Kanserin kesin tedavisi için geliştirilen bir yöntemi müjdeleyen bir haberle açılıyor film. Emma Thompson’ın kısacık bir rolde döktürdüğü ve yaşanacak kıyameti tedirgin edici bir biçimde hissettirdiği bu sahneden 3 yıl sonraya atlıyor film ve insansızlaşmış, binaları ve yollarını otların kapladığı bir kıyamet-sonrası New York’una geçiyoruz. Bilgisayar efektlerinin, zaman zaman varlıklarını hissettirseler de belli bir çarpıcılık sağladığı şehir görüntüleri içinde yanında köpeği ile kahramanımızı görüyoruz önce; Robert Neville (Will Smith) daha sonra geriye dönüşlerle öğreneceğimiz gibi, orduda görev yapan bir doktordur ve 3 yıl önce kanser için geliştirilen yöntemin neden olduğu felaketten bağışıklığı sayesinde sağ çıkmıştır. Dünya nüfusunun yüzde 90’ı yok olmuş, kalan %10’un çok önemli bir kısmı ise tuhaf bir yaratığa dönüşmüş ve bağışıklıkları sayesinde (bu doğal bağışıklığı sağlayanın ne olduğunu öğrenemiyoruz hiç) sağ kalabilen diğer herkesi yok etmiş görünmektedir. Robert bir yandan virüse karşı bir antikor geliştirmek için laboratuarında çalışmaya inatla devam etmekte ve bir yandan da yaptığı radyo yayını ile eğer varsa -hâlâ insan olarak kalabilmiş- diğer insanlara ulaşmaya çalışmaktadır. Havadan yayılan (tıpkı Covid-19 gibi) virüsün sıfır noktası olan New York’taki bu adam -romanın ilk uyarlamasına verilen isimden esinlenirsek- dünya üzerindeki son insan mıdır yoksa başkaları da var mıdır yaşayan? İşte tam burada filmin en çok eleştirilen ve tipik bir Amerikan yaklaşımının sonucu olan “inanç” konusu giriyor devreye.

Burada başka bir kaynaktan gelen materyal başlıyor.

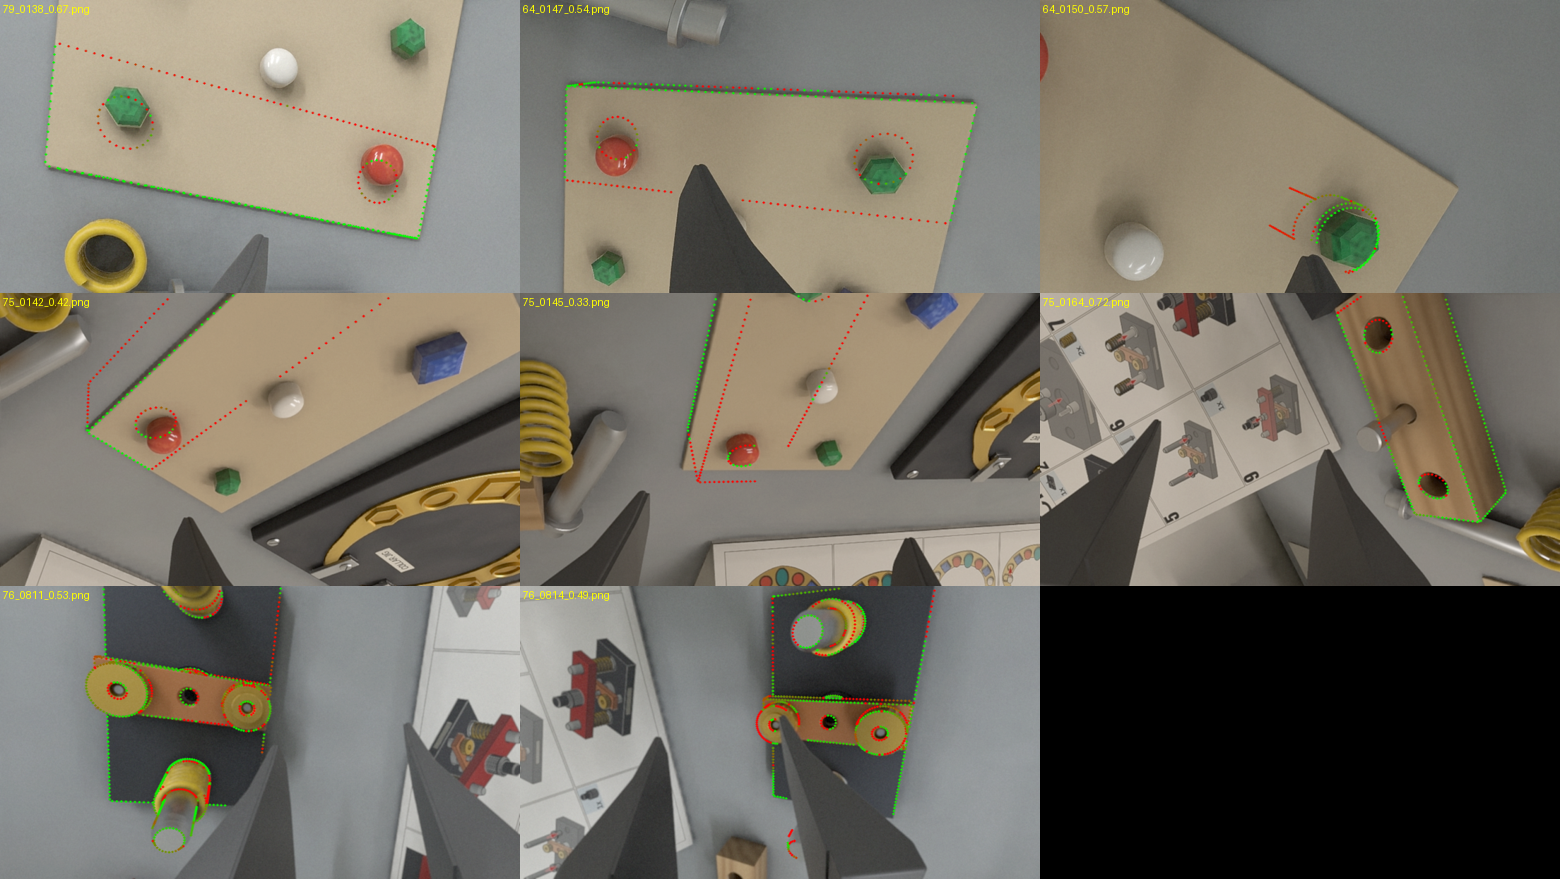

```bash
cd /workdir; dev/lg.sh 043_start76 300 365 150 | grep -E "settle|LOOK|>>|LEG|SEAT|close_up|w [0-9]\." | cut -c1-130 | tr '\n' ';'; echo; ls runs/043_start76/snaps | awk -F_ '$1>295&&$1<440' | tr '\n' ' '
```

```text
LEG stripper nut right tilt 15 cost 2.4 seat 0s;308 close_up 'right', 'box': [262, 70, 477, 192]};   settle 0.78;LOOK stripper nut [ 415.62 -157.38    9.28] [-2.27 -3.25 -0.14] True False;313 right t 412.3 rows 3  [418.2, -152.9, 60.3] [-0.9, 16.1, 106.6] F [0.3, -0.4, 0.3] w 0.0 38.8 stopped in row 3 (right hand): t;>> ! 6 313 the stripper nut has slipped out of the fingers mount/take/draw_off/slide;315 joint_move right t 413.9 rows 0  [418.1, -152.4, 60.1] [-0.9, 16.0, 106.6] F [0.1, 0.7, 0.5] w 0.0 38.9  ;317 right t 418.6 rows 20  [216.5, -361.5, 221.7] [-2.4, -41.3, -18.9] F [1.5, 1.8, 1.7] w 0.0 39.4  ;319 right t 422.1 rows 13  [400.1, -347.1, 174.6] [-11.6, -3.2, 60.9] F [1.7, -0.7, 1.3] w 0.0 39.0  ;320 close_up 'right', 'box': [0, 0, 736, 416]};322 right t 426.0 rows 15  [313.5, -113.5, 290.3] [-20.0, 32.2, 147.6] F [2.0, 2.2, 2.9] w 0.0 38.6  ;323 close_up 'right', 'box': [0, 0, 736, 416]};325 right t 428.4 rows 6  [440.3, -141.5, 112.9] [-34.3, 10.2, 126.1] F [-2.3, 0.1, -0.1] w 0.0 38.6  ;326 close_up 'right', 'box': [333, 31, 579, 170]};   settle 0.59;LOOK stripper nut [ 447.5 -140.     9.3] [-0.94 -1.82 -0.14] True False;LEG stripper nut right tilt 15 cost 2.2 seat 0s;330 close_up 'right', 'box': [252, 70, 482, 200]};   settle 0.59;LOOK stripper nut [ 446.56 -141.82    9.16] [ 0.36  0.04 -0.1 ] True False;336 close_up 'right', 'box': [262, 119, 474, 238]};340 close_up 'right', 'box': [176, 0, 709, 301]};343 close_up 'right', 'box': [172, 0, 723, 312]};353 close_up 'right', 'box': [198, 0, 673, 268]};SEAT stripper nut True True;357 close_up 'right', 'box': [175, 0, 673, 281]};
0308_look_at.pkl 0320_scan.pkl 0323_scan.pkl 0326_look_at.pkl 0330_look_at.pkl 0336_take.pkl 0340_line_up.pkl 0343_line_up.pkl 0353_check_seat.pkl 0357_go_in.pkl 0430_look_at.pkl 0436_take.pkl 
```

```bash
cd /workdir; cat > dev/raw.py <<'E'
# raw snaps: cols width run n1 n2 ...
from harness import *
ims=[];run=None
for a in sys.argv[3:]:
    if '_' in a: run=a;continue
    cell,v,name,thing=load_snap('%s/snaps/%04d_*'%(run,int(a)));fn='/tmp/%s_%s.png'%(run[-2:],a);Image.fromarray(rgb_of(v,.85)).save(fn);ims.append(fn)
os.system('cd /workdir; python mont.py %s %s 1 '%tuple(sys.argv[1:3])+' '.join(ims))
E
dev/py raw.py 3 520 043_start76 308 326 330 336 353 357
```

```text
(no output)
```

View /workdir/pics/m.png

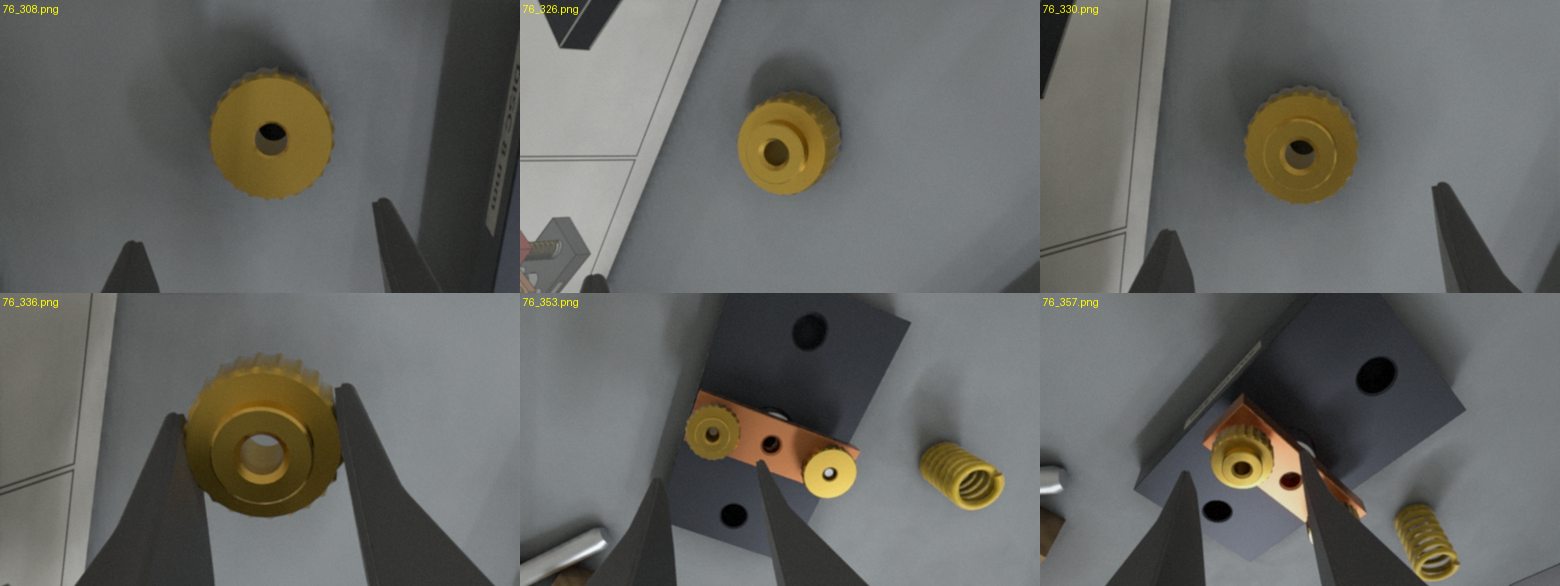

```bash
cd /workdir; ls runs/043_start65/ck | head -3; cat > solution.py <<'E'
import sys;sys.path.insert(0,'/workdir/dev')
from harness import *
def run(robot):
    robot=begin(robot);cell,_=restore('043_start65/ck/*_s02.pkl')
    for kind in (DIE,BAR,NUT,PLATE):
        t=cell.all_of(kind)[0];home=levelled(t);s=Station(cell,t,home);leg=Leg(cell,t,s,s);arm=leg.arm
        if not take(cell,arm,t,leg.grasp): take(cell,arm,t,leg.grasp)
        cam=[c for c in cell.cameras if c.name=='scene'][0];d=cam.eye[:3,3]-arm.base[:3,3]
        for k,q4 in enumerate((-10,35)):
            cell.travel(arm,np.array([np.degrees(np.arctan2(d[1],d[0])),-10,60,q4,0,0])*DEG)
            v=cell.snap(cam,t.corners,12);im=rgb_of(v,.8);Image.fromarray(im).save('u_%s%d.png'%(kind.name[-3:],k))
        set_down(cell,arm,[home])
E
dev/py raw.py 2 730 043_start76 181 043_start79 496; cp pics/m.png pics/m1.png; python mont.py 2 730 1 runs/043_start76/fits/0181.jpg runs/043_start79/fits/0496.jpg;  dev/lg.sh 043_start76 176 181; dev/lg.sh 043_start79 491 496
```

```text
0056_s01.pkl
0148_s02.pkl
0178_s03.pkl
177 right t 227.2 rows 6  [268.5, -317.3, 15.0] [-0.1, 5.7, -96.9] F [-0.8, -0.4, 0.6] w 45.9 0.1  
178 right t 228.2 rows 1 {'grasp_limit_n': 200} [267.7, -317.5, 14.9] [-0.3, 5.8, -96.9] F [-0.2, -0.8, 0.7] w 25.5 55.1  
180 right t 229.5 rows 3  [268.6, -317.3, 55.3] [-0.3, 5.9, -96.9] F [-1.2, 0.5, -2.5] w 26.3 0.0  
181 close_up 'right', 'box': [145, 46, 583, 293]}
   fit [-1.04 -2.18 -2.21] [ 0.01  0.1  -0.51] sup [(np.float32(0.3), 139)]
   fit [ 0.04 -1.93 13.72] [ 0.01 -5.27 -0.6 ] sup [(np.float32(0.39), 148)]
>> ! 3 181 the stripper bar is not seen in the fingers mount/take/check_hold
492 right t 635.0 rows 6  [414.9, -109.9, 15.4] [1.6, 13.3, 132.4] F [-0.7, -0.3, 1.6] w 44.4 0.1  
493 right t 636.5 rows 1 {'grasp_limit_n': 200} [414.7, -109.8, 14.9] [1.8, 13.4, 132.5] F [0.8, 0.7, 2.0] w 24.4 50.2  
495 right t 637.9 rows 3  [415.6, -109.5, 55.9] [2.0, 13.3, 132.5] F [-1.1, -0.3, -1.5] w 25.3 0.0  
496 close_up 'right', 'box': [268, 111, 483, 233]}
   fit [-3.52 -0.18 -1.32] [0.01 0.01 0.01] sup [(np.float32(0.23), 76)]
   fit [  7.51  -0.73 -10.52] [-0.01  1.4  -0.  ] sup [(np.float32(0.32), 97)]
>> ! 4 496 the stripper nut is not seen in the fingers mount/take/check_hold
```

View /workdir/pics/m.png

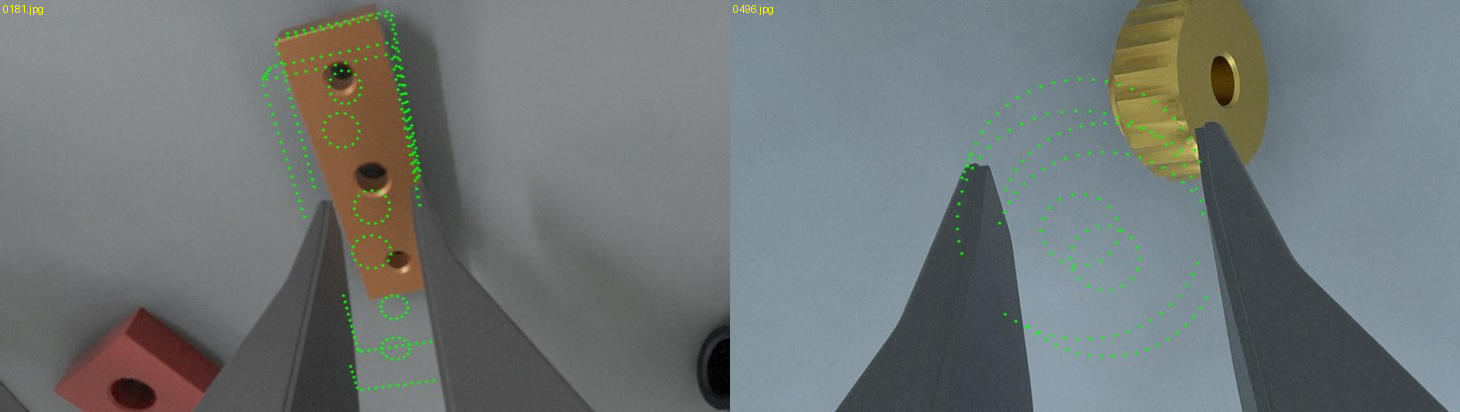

“Tanrı’nın bir planı vardır” yaklaşımını, insanlığın başına gelenleri öne sürerek çok sert bir şekilde eleştiren, hatta aşağılayan Robert’ın finale doğru takındığı tutum ve bu yaklaşımı benimsemiş -en azından mutlak bir şekilde reddetmekten uzaklaşmış- görünmesi dikkatlerden kaçmıyor. Hikâyeye ikinci yarısında giren bir karakterin arabasının dikiz aynasına asılan haç ve “kelebek” motifini de (Robert’ın küçük kızının ağzından duyduğumuz sözcüğün yine bu karakterin boynundaki bir dövme olarak karşımıza çıkması) bu kapsamda görmemiz gerekiyor. Finaldeki ABD bayraklı, eli silahlı erkeklerin nöbet tuttuğu ve etrafı yüksek duvarlarla çevrili “kurtarılmış bölge”yi Trump’ın ve peşindekilerin ideal Amerikası gibi görmemek de elde değil; sonuçta göçmen (burada mutantlar) karşıtı, maço (tüm o silahlı erkekler) ve milliyetçi (bayrak) bir resim veriyor o sahne. Karantinaya alınmak üzere olan New York’tan panik halinde kaçmaya çalışan binlerce insanın içinde albay doktorun ve ailesinin hangi ayrıcalıkla, askerlerin oluşturduğu güvenlik koridoru içinde kendilerine tahsis edilen helikoptere götürüldüklerini ise sorgulamamak gerekiyor sanırım!

Robert Neville’ın hikâyenin başlarındaki yalnızlık anları (bir müzik ve film mağazasında cansız mankenlerle olan sahneleri), mutant köpeklerle karşı karşıya kalan kahramanımızın tek umudu olan ve yüksek binaların arasından sızan ve yavaş yavaş kaybolan gün ışığı bölümü veya bir “dostu yok etmek zorunda kalmak” ânı gibi etkileyici sahneleri olan, efektlerin başarılı bir şekilde kullanıldığı filmin bir diğer başarısı da Neville’in kendisini yok etmek için saldıranlar karşısındaki çaresizliğine (“Durun, durun! Sizi kurtarabilirim… Size yardım edebilirim, tedaviyi buldum…”) bizi tanıklık ettirmesi. Karakterinin psikolojisini, ikinci yarısında epeyce ihmal etse de, yansıtmakta da belli bir başarı yakaladığını söyleyebiliriz filmin.

Kötülüğün bilimden kaynaklandığı, çözümün ise bilim ve inanç ortaklığı ile geldiği film başlangıçtaki çekici ve umut veren seviyesini süratle bir Hollywood yapıtına dönüşerek kaybetmesi ile hayal kırıklığına uğratan ama heyecan, gerilim, aksiyon arayanları mutlu edecek bir çalışma.